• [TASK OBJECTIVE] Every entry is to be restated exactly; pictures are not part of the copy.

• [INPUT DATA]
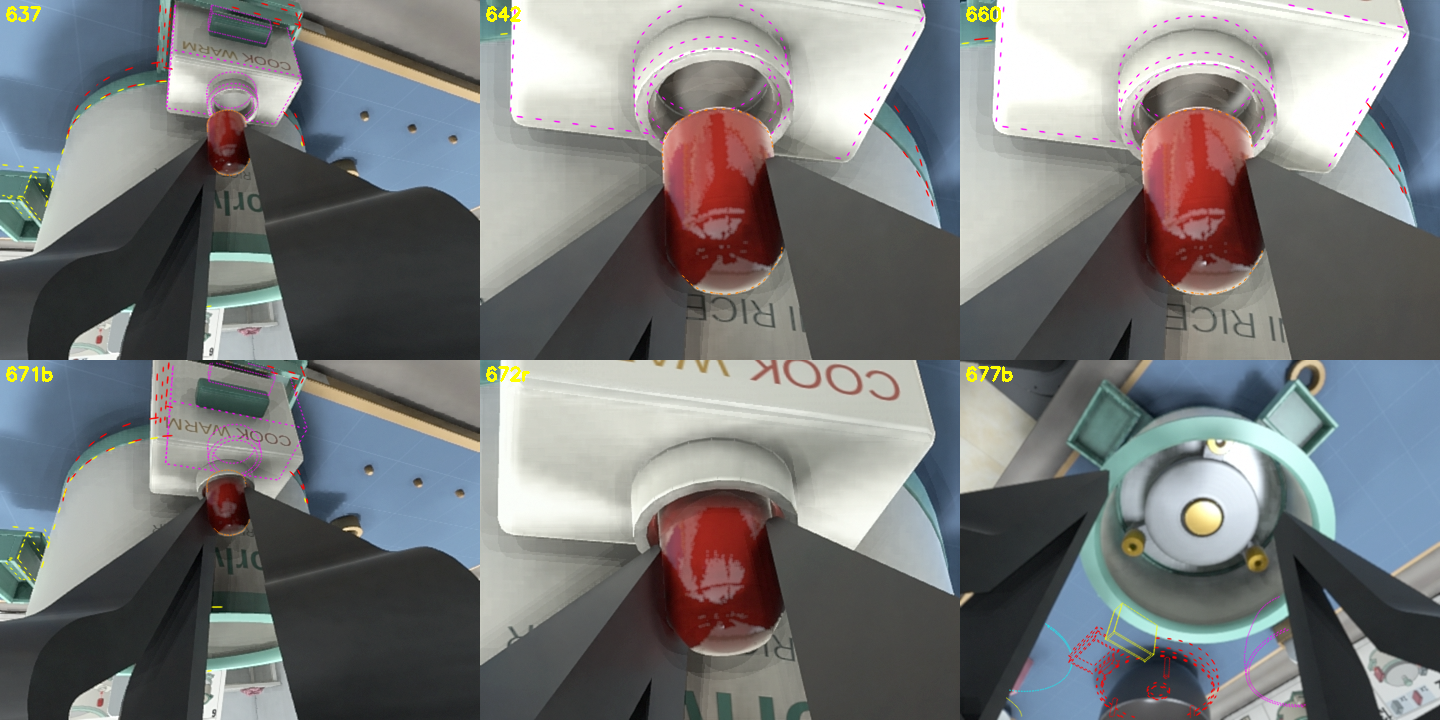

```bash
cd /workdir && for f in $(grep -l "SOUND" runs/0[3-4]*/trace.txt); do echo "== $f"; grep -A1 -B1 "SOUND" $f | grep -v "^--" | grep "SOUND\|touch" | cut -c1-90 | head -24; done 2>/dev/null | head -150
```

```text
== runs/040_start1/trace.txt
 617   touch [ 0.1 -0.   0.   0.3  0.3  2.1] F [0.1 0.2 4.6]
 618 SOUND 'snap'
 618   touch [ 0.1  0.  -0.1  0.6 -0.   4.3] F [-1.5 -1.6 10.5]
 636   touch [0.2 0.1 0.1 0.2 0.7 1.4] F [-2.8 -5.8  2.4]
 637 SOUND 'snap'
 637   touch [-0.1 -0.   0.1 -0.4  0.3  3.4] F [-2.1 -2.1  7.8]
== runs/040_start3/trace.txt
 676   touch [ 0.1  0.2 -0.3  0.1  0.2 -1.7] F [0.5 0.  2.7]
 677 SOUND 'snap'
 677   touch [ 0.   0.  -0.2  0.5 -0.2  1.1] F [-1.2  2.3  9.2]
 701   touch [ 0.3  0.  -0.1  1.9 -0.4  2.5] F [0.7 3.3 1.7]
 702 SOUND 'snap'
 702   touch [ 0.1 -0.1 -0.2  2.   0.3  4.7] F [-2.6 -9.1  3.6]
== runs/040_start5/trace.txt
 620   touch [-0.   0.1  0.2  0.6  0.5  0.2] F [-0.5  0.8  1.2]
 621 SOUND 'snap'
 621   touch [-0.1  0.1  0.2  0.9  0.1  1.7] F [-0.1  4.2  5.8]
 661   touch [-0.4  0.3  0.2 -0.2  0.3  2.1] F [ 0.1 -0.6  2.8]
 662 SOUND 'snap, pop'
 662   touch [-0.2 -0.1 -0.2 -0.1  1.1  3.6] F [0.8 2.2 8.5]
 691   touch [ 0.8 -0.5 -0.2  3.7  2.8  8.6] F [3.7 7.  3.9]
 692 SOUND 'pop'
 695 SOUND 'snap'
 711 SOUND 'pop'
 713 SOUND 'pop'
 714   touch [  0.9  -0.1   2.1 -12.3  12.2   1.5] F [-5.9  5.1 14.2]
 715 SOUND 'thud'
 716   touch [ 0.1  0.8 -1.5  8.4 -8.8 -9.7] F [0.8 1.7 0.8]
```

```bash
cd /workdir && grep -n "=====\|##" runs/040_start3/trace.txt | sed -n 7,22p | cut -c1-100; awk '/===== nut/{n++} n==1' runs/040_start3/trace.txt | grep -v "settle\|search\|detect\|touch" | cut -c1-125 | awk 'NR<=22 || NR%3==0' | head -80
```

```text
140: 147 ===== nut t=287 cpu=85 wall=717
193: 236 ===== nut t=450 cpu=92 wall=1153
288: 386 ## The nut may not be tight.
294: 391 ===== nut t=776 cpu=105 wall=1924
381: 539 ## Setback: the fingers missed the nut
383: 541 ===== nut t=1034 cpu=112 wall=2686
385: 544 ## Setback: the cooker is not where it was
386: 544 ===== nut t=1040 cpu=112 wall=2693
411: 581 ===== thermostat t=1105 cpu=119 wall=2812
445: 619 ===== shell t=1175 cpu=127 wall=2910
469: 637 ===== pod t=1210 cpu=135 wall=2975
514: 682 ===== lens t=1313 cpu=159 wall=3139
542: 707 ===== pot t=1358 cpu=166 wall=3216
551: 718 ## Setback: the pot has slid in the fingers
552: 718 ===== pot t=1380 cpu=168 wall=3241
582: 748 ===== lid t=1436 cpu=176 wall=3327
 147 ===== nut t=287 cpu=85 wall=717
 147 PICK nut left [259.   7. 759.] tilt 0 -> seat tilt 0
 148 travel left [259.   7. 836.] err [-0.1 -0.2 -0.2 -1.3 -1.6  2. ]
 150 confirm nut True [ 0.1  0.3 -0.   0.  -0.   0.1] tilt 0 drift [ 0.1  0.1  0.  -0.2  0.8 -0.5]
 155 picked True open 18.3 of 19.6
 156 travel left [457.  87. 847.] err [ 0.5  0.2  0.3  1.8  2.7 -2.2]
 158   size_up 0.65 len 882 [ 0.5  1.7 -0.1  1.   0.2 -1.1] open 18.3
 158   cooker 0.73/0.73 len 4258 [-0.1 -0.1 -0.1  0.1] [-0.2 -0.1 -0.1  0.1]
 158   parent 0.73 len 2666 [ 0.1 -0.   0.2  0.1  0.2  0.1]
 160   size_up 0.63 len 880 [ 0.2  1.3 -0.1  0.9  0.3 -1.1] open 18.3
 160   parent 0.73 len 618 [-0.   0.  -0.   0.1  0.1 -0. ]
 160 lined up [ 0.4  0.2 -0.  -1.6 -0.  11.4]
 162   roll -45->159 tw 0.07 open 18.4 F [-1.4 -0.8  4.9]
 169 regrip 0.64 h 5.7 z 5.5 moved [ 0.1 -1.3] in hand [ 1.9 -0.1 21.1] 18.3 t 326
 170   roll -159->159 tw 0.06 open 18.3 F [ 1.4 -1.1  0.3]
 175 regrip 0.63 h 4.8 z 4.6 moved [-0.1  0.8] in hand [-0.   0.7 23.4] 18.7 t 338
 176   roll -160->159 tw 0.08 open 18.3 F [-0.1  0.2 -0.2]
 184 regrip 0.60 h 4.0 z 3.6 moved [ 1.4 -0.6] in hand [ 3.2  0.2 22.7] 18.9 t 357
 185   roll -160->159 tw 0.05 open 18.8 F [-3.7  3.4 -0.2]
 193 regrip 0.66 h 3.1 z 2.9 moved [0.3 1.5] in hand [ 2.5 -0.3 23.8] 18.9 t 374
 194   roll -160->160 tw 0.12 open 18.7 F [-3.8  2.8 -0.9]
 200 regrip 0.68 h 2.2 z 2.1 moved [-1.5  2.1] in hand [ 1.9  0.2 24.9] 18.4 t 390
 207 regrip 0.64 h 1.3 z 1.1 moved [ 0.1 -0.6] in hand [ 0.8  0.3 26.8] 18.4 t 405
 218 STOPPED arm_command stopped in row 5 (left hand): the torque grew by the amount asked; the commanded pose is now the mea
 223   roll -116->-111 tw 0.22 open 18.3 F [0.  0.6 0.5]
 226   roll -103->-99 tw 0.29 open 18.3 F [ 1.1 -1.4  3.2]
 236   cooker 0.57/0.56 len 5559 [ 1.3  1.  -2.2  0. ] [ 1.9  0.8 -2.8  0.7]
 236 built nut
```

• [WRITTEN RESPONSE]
```bash
cd /workdir && for f in $(grep -l "SOUND" runs/0[3-4]*/trace.txt); do echo "== $f"; grep -A1 -B1 "SOUND" $f | grep -v "^--" | grep "SOUND\|touch" | cut -c1-90 | head -24; done 2>/dev/null | head -150
```

```text
== runs/040_start1/trace.txt
 617   touch [ 0.1 -0.   0.   0.3  0.3  2.1] F [0.1 0.2 4.6]
 618 SOUND 'snap'
 618   touch [ 0.1  0.  -0.1  0.6 -0.   4.3] F [-1.5 -1.6 10.5]
 636   touch [0.2 0.1 0.1 0.2 0.7 1.4] F [-2.8 -5.8  2.4]
 637 SOUND 'snap'
 637   touch [-0.1 -0.   0.1 -0.4  0.3  3.4] F [-2.1 -2.1  7.8]
== runs/040_start3/trace.txt
 676   touch [ 0.1  0.2 -0.3  0.1  0.2 -1.7] F [0.5 0.  2.7]
 677 SOUND 'snap'
 677   touch [ 0.   0.  -0.2  0.5 -0.2  1.1] F [-1.2  2.3  9.2]
 701   touch [ 0.3  0.  -0.1  1.9 -0.4  2.5] F [0.7 3.3 1.7]
 702 SOUND 'snap'
 702   touch [ 0.1 -0.1 -0.2  2.   0.3  4.7] F [-2.6 -9.1  3.6]
== runs/040_start5/trace.txt
 620   touch [-0.   0.1  0.2  0.6  0.5  0.2] F [-0.5  0.8  1.2]
 621 SOUND 'snap'
 621   touch [-0.1  0.1  0.2  0.9  0.1  1.7] F [-0.1  4.2  5.8]
 661   touch [-0.4  0.3  0.2 -0.2  0.3  2.1] F [ 0.1 -0.6  2.8]
 662 SOUND 'snap, pop'
 662   touch [-0.2 -0.1 -0.2 -0.1  1.1  3.6] F [0.8 2.2 8.5]
 691   touch [ 0.8 -0.5 -0.2  3.7  2.8  8.6] F [3.7 7.  3.9]
 692 SOUND 'pop'
 695 SOUND 'snap'
 711 SOUND 'pop'
 713 SOUND 'pop'
 714   touch [  0.9  -0.1   2.1 -12.3  12.2   1.5] F [-5.9  5.1 14.2]
 715 SOUND 'thud'
 716   touch [ 0.1  0.8 -1.5  8.4 -8.8 -9.7] F [0.8 1.7 0.8]
```

```bash
cd /workdir && grep -n "=====\|##" runs/040_start3/trace.txt | sed -n 7,22p | cut -c1-100; awk '/===== nut/{n++} n==1' runs/040_start3/trace.txt | grep -v "settle\|search\|detect\|touch" | cut -c1-125 | awk 'NR<=22 || NR%3==0' | head -80
```

```text
140: 147 ===== nut t=287 cpu=85 wall=717
193: 236 ===== nut t=450 cpu=92 wall=1153
288: 386 ## The nut may not be tight.
294: 391 ===== nut t=776 cpu=105 wall=1924
381: 539 ## Setback: the fingers missed the nut
383: 541 ===== nut t=1034 cpu=112 wall=2686
385: 544 ## Setback: the cooker is not where it was
386: 544 ===== nut t=1040 cpu=112 wall=2693
411: 581 ===== thermostat t=1105 cpu=119 wall=2812
445: 619 ===== shell t=1175 cpu=127 wall=2910
469: 637 ===== pod t=1210 cpu=135 wall=2975
514: 682 ===== lens t=1313 cpu=159 wall=3139
542: 707 ===== pot t=1358 cpu=166 wall=3216
551: 718 ## Setback: the pot has slid in the fingers
552: 718 ===== pot t=1380 cpu=168 wall=3241
582: 748 ===== lid t=1436 cpu=176 wall=3327
 147 ===== nut t=287 cpu=85 wall=717
 147 PICK nut left [259.   7. 759.] tilt 0 -> seat tilt 0
 148 travel left [259.   7. 836.] err [-0.1 -0.2 -0.2 -1.3 -1.6  2. ]
 150 confirm nut True [ 0.1  0.3 -0.   0.  -0.   0.1] tilt 0 drift [ 0.1  0.1  0.  -0.2  0.8 -0.5]
 155 picked True open 18.3 of 19.6
 156 travel left [457.  87. 847.] err [ 0.5  0.2  0.3  1.8  2.7 -2.2]
 158   size_up 0.65 len 882 [ 0.5  1.7 -0.1  1.   0.2 -1.1] open 18.3
 158   cooker 0.73/0.73 len 4258 [-0.1 -0.1 -0.1  0.1] [-0.2 -0.1 -0.1  0.1]
 158   parent 0.73 len 2666 [ 0.1 -0.   0.2  0.1  0.2  0.1]
 160   size_up 0.63 len 880 [ 0.2  1.3 -0.1  0.9  0.3 -1.1] open 18.3
 160   parent 0.73 len 618 [-0.   0.  -0.   0.1  0.1 -0. ]
 160 lined up [ 0.4  0.2 -0.  -1.6 -0.  11.4]
 162   roll -45->159 tw 0.07 open 18.4 F [-1.4 -0.8  4.9]
 169 regrip 0.64 h 5.7 z 5.5 moved [ 0.1 -1.3] in hand [ 1.9 -0.1 21.1] 18.3 t 326
 170   roll -159->159 tw 0.06 open 18.3 F [ 1.4 -1.1  0.3]
 175 regrip 0.63 h 4.8 z 4.6 moved [-0.1  0.8] in hand [-0.   0.7 23.4] 18.7 t 338
 176   roll -160->159 tw 0.08 open 18.3 F [-0.1  0.2 -0.2]
 184 regrip 0.60 h 4.0 z 3.6 moved [ 1.4 -0.6] in hand [ 3.2  0.2 22.7] 18.9 t 357
 185   roll -160->159 tw 0.05 open 18.8 F [-3.7  3.4 -0.2]
 193 regrip 0.66 h 3.1 z 2.9 moved [0.3 1.5] in hand [ 2.5 -0.3 23.8] 18.9 t 374
 194   roll -160->160 tw 0.12 open 18.7 F [-3.8  2.8 -0.9]
 200 regrip 0.68 h 2.2 z 2.1 moved [-1.5  2.1] in hand [ 1.9  0.2 24.9] 18.4 t 390
 207 regrip 0.64 h 1.3 z 1.1 moved [ 0.1 -0.6] in hand [ 0.8  0.3 26.8] 18.4 t 405
 218 STOPPED arm_command stopped in row 5 (left hand): the torque grew by the amount asked; the commanded pose is now the mea
 223   roll -116->-111 tw 0.22 open 18.3 F [0.  0.6 0.5]
 226   roll -103->-99 tw 0.29 open 18.3 F [ 1.1 -1.4  3.2]
 236   cooker 0.57/0.56 len 5559 [ 1.3  1.  -2.2  0. ] [ 1.9  0.8 -2.8  0.7]
 236 built nut
```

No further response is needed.